People have long dreamed of harnessing the tremendous power of the ocean’s waves and tides. Off the jagged and wild coast of Scotland, a competition is now under way to demonstrate a practical means of capturing that vast renewable energy for electricity.
Four United Kingdom companies are vying for the Saltire Prize, a £10 million (about $16 million) award offered by the government of Scotland, which boasts that 25 percent of Europe’s tidal energy potential is surging off its shores. The prize will go to the first company that can demonstrate a viable, environmentally friendly ocean power system in Scotland’s waters.
The Saltire Prize was announced in 2008, building on the success of the $10 million Ansari X-Prize for commercial space flight.
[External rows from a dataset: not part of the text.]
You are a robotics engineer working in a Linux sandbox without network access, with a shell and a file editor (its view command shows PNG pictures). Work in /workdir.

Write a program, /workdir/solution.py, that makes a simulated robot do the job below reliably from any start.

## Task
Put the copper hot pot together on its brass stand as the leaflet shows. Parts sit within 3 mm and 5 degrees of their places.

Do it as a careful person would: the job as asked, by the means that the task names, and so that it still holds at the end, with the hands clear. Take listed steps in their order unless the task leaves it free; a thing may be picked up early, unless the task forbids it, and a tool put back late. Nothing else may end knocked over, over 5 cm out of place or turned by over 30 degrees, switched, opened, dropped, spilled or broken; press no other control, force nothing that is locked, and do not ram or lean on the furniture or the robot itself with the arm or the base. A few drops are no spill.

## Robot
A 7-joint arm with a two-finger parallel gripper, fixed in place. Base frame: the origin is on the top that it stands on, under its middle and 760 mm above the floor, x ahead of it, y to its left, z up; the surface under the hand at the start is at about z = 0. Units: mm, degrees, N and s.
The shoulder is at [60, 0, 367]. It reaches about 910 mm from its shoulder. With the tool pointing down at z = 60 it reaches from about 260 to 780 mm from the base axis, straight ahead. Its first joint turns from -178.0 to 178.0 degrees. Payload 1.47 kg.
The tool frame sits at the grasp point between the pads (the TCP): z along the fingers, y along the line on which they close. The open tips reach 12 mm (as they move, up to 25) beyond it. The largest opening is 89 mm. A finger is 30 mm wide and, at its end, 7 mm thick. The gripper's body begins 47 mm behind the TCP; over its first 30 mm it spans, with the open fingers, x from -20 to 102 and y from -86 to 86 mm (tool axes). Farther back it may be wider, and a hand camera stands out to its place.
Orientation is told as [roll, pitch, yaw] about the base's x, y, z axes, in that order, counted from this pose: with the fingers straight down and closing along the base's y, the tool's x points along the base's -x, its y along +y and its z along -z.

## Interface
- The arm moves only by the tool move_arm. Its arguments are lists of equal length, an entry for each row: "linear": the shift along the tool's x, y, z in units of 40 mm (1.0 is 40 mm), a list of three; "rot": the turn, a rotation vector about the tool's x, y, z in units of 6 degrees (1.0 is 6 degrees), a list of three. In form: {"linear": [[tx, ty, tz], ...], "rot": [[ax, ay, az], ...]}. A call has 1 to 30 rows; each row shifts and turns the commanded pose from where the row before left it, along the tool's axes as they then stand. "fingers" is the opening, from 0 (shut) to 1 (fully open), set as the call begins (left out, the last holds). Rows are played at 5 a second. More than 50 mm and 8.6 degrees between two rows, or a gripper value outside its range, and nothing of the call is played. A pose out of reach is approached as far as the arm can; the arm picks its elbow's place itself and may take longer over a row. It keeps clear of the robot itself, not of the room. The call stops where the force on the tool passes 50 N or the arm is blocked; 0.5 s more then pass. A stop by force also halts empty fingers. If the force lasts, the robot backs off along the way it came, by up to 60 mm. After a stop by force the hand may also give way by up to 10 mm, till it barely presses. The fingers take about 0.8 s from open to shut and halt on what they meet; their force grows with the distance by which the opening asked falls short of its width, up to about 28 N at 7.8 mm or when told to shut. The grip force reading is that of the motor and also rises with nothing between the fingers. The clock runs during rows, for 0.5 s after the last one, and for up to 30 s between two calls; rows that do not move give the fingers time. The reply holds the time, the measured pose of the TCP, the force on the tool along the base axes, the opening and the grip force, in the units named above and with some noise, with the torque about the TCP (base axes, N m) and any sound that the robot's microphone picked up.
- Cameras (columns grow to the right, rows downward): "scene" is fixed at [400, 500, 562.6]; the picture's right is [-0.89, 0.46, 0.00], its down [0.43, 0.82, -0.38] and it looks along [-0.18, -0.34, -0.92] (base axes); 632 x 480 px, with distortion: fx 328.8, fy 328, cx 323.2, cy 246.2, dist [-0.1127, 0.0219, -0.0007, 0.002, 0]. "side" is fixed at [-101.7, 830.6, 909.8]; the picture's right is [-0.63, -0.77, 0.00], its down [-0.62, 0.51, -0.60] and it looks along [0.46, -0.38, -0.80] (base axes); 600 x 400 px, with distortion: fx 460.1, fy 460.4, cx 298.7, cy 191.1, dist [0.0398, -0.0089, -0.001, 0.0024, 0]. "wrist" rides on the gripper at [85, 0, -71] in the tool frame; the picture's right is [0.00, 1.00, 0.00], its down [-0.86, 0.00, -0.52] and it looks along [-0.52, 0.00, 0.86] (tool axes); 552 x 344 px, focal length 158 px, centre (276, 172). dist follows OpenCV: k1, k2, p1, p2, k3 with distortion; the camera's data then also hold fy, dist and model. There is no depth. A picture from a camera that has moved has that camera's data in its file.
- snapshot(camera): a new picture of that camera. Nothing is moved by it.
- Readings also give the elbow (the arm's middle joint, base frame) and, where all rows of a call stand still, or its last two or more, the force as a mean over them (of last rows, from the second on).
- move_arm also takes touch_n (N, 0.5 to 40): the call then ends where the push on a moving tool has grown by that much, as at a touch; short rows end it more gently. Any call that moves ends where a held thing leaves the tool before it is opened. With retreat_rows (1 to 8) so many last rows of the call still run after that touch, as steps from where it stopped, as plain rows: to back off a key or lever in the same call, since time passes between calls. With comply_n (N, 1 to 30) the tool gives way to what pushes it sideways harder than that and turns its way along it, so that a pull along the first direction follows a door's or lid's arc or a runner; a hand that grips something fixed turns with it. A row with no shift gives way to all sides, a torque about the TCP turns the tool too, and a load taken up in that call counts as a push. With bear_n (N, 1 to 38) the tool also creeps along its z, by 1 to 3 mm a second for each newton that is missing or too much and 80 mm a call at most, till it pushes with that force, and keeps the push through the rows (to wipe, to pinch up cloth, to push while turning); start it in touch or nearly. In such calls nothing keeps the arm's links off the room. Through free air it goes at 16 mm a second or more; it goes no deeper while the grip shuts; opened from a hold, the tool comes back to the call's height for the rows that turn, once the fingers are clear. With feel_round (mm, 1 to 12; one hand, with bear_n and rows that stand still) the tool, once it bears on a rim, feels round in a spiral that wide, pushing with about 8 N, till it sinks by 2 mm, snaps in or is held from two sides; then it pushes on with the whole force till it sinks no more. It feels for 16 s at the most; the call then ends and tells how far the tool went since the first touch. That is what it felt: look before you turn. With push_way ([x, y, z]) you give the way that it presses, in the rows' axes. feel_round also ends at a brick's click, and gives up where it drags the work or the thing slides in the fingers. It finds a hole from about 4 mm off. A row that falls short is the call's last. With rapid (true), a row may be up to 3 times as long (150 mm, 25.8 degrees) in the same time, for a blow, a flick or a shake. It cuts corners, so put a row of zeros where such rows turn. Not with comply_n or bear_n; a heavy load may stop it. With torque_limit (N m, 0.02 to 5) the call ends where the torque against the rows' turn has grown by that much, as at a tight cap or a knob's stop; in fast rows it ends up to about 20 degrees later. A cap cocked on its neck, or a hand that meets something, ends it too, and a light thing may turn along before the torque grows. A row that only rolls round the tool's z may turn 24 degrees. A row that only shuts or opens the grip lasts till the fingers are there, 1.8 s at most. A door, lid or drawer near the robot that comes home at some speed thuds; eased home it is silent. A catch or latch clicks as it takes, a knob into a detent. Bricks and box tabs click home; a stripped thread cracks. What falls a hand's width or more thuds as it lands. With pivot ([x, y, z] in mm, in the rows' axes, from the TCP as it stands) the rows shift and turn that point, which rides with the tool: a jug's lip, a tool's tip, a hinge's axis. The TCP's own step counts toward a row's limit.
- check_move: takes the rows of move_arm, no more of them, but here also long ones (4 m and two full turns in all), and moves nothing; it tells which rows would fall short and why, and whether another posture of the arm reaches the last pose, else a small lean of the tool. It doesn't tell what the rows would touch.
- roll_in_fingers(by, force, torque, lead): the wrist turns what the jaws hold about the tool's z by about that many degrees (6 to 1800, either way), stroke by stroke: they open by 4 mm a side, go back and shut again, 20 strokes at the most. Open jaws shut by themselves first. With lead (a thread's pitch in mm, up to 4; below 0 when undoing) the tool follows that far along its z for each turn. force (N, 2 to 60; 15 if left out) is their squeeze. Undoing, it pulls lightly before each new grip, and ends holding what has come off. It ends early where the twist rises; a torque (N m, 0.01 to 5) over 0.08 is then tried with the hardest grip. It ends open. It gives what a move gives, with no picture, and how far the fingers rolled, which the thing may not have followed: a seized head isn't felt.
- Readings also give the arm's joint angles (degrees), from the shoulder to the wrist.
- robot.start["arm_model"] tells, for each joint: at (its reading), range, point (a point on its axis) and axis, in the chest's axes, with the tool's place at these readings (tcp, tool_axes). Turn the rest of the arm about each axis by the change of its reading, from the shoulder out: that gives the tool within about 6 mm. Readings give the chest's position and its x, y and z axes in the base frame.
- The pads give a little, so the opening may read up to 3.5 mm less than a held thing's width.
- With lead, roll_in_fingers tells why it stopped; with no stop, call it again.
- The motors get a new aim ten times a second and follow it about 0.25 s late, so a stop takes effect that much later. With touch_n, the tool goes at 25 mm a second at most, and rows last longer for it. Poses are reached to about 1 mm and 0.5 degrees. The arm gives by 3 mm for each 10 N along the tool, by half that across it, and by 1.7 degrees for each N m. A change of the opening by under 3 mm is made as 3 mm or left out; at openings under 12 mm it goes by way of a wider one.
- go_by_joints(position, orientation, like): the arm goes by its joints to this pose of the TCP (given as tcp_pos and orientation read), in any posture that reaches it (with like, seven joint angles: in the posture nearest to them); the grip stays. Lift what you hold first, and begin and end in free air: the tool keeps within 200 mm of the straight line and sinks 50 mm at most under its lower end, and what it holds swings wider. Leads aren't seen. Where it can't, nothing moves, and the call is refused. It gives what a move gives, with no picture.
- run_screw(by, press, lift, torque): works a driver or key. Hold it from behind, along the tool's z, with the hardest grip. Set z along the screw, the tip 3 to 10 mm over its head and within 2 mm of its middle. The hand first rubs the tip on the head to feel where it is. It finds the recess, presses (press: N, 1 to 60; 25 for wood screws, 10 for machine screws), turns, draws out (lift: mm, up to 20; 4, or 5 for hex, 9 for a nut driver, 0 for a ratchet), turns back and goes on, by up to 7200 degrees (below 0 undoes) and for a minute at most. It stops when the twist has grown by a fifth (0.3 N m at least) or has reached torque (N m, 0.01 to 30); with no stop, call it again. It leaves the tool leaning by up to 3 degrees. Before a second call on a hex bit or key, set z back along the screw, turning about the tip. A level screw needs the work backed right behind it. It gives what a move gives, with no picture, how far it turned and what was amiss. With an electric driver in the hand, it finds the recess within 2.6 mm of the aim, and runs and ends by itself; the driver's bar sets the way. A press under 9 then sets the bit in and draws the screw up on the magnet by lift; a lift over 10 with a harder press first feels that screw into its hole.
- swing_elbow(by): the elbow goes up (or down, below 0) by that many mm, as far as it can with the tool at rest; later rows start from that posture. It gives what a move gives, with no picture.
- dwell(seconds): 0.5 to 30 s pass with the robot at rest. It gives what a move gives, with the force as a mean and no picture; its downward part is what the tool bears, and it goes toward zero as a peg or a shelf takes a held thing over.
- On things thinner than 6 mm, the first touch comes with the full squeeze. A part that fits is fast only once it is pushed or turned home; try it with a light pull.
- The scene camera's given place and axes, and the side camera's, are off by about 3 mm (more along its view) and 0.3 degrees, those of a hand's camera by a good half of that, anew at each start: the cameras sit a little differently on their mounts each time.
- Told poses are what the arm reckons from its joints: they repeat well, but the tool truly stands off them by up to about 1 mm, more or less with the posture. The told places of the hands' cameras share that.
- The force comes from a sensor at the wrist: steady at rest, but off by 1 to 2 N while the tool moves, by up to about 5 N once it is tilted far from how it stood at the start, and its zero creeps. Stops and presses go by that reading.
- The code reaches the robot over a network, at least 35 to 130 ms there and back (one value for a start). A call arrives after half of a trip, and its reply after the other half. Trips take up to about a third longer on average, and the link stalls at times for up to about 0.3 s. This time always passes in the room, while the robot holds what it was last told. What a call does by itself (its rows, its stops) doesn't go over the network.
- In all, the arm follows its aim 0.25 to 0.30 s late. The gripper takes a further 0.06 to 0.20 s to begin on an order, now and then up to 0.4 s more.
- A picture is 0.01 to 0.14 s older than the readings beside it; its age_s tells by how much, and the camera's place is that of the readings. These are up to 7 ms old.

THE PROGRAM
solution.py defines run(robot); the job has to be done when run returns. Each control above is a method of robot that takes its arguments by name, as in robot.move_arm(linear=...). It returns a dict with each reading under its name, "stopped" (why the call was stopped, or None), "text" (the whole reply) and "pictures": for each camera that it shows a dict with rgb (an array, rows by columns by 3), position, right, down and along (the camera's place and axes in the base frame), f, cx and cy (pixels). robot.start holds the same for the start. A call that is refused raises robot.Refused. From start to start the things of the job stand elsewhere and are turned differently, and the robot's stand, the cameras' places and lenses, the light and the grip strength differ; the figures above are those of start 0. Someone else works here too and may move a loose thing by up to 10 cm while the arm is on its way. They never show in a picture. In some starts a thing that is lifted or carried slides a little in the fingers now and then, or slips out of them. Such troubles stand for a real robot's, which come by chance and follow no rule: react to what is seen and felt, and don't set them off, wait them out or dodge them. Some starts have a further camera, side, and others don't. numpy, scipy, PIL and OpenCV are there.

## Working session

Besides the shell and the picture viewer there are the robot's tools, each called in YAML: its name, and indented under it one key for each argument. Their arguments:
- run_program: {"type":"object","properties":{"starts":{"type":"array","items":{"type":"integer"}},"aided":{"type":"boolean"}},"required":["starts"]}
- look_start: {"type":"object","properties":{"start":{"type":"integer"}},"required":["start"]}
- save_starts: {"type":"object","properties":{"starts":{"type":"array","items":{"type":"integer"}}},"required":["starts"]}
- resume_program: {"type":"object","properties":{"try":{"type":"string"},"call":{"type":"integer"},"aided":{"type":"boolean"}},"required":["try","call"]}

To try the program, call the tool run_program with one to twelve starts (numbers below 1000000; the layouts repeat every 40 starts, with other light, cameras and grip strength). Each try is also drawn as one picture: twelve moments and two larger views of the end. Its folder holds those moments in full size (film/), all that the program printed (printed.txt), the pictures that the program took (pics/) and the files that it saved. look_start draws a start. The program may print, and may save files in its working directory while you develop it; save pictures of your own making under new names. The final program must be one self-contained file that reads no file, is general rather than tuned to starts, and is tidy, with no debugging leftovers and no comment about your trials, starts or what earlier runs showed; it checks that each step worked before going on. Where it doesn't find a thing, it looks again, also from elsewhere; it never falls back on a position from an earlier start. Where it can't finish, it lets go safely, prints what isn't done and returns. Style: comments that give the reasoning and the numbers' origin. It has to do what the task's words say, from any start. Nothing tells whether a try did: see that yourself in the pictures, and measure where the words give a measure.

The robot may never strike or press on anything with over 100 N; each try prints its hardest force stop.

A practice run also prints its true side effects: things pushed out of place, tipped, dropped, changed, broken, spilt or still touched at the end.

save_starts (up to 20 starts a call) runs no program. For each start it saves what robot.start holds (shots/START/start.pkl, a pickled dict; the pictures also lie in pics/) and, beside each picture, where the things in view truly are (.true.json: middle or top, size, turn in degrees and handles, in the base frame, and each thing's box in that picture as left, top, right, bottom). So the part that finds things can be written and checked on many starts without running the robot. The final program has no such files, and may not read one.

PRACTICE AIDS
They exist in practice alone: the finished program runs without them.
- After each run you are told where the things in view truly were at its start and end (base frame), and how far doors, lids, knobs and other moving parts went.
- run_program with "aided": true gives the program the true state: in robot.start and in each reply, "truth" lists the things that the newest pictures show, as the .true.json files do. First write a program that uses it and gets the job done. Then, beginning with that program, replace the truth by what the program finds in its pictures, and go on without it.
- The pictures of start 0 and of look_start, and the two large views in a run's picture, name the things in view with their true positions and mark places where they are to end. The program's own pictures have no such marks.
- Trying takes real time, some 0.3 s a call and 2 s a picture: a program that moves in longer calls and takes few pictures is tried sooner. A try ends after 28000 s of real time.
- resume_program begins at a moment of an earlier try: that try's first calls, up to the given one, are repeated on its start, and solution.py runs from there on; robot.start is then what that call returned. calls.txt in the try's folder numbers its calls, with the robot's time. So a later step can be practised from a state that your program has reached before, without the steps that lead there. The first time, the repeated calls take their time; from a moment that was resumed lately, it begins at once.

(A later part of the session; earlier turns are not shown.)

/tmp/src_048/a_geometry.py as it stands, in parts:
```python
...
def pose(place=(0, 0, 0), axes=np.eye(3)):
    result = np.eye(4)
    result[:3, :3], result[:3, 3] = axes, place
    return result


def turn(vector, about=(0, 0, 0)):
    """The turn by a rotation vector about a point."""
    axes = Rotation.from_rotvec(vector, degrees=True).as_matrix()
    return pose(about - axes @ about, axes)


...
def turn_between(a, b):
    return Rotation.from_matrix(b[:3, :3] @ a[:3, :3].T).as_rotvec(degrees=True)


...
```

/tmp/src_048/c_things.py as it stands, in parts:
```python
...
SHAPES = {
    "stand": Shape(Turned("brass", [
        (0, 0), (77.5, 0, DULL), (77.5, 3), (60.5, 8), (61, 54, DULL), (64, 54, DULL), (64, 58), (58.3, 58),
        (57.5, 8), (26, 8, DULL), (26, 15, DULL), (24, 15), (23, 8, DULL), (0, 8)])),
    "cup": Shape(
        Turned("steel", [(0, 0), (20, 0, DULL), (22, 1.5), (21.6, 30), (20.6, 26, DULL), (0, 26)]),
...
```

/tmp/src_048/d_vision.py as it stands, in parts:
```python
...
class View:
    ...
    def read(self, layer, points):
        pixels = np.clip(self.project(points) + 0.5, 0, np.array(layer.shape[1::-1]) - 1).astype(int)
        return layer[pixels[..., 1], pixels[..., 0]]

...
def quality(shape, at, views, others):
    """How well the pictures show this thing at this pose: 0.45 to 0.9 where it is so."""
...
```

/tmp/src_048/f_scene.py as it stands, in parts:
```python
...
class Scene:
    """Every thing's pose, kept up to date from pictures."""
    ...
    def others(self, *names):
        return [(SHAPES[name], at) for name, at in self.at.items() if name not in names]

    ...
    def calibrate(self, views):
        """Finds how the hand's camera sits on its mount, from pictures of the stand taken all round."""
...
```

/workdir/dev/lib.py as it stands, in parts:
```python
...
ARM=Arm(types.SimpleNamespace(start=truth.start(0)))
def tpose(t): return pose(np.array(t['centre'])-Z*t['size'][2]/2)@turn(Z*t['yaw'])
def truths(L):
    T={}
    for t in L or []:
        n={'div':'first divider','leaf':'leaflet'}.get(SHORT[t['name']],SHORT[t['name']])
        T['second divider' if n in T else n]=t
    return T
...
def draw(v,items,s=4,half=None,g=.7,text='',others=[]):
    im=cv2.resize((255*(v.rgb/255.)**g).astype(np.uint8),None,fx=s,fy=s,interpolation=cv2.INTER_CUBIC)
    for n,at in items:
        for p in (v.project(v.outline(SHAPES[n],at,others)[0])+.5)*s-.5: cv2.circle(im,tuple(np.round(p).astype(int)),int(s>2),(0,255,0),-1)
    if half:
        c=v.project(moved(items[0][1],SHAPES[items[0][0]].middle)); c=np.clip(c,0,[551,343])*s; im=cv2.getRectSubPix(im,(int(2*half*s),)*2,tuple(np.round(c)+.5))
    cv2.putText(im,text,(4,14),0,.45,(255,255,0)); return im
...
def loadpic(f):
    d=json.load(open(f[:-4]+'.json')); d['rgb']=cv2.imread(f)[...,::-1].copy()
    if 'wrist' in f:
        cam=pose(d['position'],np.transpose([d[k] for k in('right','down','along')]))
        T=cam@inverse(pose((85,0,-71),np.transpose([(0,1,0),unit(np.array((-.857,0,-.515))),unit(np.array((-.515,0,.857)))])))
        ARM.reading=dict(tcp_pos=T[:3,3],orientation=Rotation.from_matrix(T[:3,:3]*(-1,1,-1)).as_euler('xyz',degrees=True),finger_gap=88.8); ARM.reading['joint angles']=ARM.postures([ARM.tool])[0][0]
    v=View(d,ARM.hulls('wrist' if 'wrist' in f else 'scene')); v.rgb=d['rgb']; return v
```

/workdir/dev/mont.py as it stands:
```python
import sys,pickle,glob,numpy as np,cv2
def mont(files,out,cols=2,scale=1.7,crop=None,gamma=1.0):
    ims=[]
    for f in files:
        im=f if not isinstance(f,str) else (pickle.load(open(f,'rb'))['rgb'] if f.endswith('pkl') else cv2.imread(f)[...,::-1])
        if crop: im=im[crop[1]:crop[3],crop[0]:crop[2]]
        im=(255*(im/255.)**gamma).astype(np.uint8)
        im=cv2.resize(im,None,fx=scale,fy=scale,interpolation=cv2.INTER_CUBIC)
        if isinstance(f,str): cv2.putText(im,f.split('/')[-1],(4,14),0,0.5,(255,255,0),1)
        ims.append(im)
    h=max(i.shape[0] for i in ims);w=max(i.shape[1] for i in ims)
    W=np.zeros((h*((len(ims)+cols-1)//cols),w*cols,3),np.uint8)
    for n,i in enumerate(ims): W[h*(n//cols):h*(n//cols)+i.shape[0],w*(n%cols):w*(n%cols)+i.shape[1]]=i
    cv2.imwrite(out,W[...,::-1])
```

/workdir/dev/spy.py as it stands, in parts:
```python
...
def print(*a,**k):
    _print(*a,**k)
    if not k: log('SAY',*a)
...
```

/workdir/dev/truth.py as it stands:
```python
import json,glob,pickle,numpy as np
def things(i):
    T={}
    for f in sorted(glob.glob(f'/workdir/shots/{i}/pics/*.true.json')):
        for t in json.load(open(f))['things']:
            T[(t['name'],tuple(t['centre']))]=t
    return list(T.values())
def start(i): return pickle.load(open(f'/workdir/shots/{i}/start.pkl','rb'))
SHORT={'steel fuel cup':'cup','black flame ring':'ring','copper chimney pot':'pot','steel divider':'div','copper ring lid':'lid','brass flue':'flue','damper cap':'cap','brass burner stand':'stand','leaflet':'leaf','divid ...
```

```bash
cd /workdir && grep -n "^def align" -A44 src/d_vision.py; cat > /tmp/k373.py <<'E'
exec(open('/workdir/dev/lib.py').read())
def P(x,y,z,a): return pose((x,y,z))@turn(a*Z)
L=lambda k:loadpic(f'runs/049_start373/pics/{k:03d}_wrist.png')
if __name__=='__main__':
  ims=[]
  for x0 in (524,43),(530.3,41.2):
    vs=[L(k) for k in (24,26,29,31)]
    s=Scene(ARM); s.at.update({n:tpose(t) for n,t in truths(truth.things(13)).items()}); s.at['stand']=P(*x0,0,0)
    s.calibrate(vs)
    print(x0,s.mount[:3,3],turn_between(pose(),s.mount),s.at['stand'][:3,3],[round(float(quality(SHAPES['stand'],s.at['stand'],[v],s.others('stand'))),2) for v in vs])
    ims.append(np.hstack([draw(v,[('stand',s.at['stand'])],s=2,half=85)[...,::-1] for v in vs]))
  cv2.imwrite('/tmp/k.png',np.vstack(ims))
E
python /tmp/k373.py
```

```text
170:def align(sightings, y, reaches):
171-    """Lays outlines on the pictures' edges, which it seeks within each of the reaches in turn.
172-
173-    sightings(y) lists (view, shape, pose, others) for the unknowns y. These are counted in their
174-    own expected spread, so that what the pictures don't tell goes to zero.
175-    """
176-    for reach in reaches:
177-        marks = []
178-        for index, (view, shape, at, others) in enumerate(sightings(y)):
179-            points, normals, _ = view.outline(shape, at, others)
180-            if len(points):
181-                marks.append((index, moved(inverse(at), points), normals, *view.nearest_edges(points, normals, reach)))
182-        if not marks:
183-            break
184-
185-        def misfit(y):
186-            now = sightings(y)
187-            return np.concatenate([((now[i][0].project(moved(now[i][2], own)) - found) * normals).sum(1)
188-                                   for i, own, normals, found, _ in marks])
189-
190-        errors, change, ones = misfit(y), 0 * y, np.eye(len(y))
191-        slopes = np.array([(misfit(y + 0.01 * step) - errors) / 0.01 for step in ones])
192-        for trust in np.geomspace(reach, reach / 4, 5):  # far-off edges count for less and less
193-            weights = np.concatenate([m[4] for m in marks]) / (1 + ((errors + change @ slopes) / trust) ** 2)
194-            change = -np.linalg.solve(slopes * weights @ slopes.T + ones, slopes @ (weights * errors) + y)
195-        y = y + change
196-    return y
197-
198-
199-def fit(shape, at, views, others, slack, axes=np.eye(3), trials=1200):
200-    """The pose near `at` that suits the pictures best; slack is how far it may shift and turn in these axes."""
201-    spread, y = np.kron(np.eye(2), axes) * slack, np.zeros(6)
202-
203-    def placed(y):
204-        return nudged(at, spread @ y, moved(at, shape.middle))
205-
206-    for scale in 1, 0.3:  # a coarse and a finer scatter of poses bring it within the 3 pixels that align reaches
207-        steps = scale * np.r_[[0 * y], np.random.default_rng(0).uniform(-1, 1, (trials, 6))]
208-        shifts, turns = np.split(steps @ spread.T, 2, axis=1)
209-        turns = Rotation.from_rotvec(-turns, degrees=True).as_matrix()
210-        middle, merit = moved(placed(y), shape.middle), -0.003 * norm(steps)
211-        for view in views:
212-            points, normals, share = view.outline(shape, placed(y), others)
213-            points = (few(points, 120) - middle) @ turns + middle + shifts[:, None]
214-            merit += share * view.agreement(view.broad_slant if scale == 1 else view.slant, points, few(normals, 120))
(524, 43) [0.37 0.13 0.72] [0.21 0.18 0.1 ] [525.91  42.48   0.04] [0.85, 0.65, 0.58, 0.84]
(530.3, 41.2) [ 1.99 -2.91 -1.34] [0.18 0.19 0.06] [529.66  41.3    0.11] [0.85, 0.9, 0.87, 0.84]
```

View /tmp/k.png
Last week, Scotland’s deputy first minister, Nicola Sturgeon, presided over the announcement of the Saltire Prize’s latest phase, called the Grand Challenge.
In this new phase, four companies will deploy test devices in the roiling seas off northern Scotland. The winner will produce the most electricity beyond a minimum hurdle of 100 gigawatt-hours over a continuous two-year period, using only the power of the sea. That would be just a tiny fraction of Scotland’s current energy consumption, about 40,000 gigawatt-hours per year. But it would be a huge achievement for ocean energy and an important breakthrough for Scotland, which has set an ambitious target of reaching 100 percent renewable electricity generation by 2020. Thanks largely to an extensive network of hydropower dams, Scotland now generates about 30 percent of its electricity from renewables.